A dozen of the elite guard had ranged themselves in a double rank from front to rear of the dais, with the Major in the front of one file. At a word from him, they raised their clenched fists in a ragged salute, and Cuffee strode down the human aisle to the front of the stand, where he raised his fist in salute to the audience.
There was a splatter of applause, which Farnham observed was led and fomented by a number of the red-armleted who still circulated authoritatively through the assembly.
Cuffee lowered his fist, and his guard of honor slouched out of formation and shuffled towards the front of the stage.
“My friends,” Cuffee said, “comrades, and brother Maroons. I am your new Colonel. Colonel Cuffee. I’ve brought you here to meet me, and to let me tell you what I’m going to do for you, and for all our people, while I’m your leader.”

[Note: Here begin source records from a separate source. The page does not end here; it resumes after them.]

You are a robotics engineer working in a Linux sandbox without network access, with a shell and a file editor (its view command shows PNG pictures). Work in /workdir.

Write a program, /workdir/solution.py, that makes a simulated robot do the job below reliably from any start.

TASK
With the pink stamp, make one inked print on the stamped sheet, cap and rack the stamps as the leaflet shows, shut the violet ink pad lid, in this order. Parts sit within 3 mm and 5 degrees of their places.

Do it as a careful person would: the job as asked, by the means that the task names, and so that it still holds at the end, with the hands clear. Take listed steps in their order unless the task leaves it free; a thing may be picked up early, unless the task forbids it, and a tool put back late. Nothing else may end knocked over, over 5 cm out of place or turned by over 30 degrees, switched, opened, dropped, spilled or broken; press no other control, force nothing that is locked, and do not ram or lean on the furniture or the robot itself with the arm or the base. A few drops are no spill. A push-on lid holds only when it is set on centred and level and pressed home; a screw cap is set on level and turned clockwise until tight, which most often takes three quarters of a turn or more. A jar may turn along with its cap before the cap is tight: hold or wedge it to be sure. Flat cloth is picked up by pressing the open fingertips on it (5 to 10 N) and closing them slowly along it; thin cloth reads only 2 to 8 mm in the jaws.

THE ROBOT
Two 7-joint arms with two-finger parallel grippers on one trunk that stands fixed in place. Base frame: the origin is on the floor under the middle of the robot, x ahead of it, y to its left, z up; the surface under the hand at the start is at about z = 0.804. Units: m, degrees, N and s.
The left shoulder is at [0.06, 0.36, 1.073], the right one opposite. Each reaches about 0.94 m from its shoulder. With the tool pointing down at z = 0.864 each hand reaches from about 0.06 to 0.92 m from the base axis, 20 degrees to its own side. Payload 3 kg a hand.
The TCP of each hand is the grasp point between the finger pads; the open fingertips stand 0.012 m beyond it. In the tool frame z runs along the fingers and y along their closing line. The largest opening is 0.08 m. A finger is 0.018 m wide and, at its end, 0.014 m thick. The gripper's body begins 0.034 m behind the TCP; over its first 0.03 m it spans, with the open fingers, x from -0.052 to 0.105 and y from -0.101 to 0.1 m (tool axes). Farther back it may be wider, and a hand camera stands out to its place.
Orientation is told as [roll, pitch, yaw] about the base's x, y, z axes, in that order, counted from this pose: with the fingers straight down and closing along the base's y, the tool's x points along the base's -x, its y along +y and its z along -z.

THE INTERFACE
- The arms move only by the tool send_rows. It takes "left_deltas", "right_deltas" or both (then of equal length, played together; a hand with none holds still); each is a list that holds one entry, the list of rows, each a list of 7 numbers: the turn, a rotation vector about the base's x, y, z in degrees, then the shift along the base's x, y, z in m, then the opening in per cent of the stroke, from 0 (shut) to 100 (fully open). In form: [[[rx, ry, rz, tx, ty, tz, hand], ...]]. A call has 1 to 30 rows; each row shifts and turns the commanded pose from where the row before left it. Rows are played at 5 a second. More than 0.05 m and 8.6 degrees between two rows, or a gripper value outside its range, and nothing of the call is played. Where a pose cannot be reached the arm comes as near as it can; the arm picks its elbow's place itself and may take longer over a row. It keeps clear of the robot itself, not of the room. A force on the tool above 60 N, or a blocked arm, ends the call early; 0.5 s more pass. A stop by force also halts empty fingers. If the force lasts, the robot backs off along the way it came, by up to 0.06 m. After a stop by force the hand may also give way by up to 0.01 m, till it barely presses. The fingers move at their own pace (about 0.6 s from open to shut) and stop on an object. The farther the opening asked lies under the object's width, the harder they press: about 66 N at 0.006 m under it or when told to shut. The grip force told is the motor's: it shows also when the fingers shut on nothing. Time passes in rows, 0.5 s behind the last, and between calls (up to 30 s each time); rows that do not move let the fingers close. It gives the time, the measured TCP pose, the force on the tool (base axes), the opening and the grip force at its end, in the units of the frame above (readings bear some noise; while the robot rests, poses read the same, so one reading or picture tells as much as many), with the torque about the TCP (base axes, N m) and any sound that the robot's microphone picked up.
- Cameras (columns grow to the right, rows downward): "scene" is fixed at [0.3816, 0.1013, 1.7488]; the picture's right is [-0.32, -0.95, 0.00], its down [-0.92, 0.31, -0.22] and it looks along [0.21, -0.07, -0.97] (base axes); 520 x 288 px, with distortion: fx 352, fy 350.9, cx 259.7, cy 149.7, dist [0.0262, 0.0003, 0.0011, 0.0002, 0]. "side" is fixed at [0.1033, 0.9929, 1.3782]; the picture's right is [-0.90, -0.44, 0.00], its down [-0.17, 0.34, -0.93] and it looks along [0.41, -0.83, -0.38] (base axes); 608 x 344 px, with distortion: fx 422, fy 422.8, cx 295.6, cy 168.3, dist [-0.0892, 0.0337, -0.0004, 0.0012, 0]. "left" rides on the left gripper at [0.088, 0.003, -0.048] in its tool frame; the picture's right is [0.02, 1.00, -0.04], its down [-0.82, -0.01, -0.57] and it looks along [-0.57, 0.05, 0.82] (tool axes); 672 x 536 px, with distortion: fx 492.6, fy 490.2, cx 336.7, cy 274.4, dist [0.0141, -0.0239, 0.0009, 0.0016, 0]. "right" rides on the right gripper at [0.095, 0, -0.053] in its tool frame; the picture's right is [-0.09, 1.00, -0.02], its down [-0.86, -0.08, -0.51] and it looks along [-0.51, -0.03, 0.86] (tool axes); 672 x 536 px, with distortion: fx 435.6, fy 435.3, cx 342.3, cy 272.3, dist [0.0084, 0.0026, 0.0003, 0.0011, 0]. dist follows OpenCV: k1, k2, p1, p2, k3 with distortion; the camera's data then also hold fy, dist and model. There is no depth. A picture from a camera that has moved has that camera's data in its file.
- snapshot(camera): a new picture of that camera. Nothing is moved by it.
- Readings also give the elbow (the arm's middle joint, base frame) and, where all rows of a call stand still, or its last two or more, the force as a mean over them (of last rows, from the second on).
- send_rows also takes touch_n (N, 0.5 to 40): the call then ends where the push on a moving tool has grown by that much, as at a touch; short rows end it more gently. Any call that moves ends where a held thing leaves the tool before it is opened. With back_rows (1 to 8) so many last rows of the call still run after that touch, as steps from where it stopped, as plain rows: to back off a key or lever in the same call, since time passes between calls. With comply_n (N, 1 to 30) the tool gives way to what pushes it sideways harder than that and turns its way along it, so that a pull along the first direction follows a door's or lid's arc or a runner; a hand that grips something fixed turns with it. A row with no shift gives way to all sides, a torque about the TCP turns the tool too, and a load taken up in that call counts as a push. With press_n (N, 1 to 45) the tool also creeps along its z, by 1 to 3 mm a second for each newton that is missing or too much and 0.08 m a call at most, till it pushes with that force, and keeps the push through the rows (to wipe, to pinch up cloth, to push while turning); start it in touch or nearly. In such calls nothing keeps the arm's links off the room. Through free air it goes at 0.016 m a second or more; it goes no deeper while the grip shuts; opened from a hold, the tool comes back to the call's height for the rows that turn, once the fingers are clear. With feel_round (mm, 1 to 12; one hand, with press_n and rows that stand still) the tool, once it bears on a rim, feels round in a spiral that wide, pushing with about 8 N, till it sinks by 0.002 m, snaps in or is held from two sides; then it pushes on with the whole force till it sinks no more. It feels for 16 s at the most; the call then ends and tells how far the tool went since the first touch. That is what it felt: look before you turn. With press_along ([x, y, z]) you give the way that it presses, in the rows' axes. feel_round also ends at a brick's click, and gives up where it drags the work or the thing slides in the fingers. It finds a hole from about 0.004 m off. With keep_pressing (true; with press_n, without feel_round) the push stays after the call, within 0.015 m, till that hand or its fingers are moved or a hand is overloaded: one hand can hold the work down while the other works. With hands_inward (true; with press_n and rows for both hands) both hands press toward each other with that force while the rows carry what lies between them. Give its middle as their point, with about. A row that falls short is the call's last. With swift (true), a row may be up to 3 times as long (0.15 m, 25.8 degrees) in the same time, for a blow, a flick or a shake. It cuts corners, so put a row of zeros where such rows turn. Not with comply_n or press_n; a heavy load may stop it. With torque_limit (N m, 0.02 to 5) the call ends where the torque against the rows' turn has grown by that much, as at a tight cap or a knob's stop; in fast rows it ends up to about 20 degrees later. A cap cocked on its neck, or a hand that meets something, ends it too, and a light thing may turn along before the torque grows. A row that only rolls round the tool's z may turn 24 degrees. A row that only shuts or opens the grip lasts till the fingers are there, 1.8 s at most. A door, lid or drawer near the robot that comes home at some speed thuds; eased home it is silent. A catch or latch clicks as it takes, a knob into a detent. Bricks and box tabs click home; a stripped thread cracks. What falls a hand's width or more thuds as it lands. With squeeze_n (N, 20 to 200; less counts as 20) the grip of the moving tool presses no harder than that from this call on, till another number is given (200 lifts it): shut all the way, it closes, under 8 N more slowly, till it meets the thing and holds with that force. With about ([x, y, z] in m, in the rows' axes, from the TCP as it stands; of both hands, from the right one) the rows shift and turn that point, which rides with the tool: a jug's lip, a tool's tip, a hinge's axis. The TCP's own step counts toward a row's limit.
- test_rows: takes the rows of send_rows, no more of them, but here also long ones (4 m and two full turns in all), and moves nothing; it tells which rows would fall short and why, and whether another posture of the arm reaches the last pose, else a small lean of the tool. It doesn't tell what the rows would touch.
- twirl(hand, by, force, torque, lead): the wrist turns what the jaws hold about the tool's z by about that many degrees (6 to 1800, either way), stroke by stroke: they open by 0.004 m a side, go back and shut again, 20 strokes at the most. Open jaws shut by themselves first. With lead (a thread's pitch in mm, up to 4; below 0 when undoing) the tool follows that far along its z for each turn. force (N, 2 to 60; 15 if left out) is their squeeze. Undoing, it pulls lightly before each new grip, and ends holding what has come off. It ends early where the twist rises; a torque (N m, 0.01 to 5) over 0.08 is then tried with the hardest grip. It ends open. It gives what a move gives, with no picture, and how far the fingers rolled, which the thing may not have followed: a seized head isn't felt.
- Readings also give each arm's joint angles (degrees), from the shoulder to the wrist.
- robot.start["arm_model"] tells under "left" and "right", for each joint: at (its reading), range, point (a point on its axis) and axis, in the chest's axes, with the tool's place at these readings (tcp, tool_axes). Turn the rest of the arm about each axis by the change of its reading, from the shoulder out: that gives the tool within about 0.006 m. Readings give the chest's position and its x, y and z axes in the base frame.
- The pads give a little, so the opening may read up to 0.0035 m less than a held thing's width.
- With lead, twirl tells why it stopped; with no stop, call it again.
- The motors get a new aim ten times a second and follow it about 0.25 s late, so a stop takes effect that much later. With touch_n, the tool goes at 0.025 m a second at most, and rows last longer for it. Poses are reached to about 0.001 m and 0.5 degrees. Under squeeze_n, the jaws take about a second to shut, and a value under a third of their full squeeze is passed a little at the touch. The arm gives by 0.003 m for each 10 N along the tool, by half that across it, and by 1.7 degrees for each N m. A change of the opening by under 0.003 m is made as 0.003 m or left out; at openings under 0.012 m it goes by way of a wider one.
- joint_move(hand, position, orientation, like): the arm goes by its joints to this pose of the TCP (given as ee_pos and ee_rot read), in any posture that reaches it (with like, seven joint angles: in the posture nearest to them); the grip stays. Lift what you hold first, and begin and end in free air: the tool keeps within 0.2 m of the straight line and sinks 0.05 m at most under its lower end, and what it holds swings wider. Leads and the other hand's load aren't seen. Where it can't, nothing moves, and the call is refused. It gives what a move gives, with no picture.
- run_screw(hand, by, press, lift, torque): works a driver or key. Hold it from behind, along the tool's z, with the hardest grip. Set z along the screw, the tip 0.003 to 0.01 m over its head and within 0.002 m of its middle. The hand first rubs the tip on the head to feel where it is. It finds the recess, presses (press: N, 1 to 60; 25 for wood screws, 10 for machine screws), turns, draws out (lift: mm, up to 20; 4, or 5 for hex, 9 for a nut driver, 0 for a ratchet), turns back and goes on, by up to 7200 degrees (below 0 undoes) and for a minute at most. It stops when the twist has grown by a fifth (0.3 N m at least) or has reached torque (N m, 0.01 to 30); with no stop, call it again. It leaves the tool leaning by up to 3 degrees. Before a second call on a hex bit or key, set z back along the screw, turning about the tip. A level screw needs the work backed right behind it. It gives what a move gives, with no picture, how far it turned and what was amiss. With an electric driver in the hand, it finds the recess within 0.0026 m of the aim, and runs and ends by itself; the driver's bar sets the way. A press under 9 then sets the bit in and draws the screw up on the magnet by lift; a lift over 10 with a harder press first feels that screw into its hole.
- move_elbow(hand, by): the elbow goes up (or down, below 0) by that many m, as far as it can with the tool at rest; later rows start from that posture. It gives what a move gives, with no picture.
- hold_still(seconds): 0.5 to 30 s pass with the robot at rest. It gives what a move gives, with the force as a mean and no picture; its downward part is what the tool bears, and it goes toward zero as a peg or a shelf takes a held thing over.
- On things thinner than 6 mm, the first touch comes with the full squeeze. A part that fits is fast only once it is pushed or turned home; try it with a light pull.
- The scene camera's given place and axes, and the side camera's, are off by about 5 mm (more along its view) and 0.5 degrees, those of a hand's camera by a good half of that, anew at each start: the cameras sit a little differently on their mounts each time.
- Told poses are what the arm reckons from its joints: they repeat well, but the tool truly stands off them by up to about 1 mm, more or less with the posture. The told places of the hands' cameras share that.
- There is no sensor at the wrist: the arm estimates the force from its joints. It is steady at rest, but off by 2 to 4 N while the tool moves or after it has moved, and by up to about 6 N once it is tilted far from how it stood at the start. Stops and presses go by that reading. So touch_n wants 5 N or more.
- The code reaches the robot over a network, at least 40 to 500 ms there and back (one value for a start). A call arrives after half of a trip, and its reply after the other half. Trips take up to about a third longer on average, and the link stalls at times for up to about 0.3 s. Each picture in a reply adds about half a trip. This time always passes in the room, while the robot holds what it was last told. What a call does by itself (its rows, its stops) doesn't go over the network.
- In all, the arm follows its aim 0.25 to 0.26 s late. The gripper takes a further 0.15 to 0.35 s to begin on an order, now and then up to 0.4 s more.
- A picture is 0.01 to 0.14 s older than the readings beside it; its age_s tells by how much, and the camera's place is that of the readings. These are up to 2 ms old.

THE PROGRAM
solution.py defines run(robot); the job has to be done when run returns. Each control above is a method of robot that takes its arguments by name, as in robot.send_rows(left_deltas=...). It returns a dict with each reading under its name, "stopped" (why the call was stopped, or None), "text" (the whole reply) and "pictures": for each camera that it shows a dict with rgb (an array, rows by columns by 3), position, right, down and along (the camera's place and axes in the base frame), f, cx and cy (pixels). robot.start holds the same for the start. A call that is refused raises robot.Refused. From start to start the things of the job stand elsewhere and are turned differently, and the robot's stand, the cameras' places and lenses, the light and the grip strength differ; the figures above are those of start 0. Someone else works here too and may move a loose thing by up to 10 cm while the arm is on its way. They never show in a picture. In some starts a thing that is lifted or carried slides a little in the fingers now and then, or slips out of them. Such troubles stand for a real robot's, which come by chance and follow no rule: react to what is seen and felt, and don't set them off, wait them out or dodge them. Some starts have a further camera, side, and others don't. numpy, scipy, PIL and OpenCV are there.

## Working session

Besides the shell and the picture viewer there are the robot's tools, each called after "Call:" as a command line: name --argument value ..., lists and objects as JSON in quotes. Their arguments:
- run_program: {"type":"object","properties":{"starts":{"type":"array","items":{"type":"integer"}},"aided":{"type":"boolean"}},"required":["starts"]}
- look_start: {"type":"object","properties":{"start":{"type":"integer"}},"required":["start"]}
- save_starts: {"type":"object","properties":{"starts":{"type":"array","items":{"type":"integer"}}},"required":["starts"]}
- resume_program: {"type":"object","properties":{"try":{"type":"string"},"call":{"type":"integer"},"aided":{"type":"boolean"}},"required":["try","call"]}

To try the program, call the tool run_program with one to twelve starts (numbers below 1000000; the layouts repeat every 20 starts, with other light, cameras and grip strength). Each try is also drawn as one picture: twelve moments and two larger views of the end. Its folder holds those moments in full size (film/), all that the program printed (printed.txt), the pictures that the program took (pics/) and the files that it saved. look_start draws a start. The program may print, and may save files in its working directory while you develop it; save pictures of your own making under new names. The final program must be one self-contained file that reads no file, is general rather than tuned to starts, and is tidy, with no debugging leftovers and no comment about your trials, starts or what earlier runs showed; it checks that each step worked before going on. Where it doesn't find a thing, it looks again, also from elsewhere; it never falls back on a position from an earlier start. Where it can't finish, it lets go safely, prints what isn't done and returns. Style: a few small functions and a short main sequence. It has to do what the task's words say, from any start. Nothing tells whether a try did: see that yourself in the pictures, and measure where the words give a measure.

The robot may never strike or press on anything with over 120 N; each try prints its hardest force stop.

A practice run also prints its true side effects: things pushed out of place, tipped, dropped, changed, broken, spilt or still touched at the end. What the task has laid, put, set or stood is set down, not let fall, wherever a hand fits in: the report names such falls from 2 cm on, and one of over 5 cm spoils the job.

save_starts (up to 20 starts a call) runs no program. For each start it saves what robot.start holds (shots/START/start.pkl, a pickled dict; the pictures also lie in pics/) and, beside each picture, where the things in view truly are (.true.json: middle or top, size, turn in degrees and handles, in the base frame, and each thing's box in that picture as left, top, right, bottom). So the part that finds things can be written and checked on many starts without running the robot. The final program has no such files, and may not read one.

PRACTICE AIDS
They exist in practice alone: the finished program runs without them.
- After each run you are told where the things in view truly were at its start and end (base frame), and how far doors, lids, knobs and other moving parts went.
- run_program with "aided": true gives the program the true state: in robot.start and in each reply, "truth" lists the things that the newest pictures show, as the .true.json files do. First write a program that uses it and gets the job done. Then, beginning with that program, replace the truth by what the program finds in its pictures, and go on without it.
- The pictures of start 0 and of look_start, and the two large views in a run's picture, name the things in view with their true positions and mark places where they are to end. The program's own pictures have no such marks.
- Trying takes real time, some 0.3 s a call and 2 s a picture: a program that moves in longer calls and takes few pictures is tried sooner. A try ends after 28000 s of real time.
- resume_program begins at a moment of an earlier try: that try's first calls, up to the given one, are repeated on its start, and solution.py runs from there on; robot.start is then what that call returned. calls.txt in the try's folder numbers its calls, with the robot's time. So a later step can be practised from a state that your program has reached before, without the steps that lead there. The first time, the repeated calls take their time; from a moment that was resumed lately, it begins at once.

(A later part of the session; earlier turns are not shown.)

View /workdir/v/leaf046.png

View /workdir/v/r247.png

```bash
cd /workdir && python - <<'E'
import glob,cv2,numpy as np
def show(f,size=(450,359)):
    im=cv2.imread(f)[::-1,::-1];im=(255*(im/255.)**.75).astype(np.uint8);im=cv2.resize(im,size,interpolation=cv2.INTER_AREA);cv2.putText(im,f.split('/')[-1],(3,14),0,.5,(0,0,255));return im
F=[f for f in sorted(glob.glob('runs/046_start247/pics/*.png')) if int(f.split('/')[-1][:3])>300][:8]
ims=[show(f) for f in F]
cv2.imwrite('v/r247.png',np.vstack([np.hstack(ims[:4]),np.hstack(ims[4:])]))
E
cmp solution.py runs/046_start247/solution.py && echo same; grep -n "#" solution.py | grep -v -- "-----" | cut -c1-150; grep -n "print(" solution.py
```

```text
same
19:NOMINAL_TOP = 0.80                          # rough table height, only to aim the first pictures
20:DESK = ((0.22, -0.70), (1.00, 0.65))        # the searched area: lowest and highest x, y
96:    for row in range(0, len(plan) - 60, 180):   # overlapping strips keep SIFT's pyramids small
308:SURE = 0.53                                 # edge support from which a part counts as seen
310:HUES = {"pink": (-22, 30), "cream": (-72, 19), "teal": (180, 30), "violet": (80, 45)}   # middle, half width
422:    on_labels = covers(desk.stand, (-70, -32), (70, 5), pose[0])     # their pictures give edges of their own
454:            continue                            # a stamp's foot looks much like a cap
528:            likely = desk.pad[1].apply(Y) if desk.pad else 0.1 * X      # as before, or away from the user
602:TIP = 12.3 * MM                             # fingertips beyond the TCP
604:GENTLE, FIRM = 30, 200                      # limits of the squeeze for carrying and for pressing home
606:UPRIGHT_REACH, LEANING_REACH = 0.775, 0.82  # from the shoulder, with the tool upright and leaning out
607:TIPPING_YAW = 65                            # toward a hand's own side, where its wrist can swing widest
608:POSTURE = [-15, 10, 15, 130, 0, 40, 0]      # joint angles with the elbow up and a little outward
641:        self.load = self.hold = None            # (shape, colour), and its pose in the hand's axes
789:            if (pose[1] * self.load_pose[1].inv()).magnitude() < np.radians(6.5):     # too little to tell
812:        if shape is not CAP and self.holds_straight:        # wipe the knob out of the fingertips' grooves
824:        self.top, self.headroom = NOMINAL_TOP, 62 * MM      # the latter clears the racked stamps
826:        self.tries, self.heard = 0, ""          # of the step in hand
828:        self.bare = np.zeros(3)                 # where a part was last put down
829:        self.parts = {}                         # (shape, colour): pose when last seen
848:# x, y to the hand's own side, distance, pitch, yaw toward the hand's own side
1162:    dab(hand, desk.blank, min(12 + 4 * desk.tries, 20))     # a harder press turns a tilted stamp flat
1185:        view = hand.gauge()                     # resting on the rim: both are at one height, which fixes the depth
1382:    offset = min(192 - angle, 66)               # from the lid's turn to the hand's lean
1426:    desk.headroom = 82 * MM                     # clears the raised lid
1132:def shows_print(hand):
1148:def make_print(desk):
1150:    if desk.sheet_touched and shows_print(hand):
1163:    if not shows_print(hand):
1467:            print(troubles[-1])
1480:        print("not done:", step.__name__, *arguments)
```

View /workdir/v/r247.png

His oratorical voice was resonant and dynamic, and he handled it with the skill of an actor. But with even greater intellectual skill he chose words of almost puerile simplicity but uttered them with overwhelming earnestness, investing them with vast profundity, never seeming to talk down to his listeners, yet contriving to make sure that the most ignorant and unschooled of them could scarcely fail to grasp his meaning.
He started harmlessly enough with a short recital of their history, reminding them of how their ancestors had been torn from their African homes and brought to Jamaica like cattle to make a few white capitalists richer, of how they had rebelled against abuse and slavery, of how they had fought for their freedom against the might of the whole British Empire and forced the King of England himself to plead for peace, and of how the Treaty had finally recognized their right to hold the lands they had defended and to be free for ever of any outside domination.
So far it was not much worse than any nation’s jingoistic version of its own trials and triumphs, although plainly slanted to revive ancient resentments and hint at villains yet to receive their just comeuppance, but Mark Cuffee was still only laying his groundwork.
“It is a pity,” he said, “that the spirit of our Treaty was soon forgotten by the Government of this island. The English Kings had been made to feel small, and they don’t like that. They couldn’t wipe out the Treaty, but they could try to make it mean less and less. And because some of our fathers were not wide awake, or were deceived by tricks and lies, they let their rights be taken away one by one.”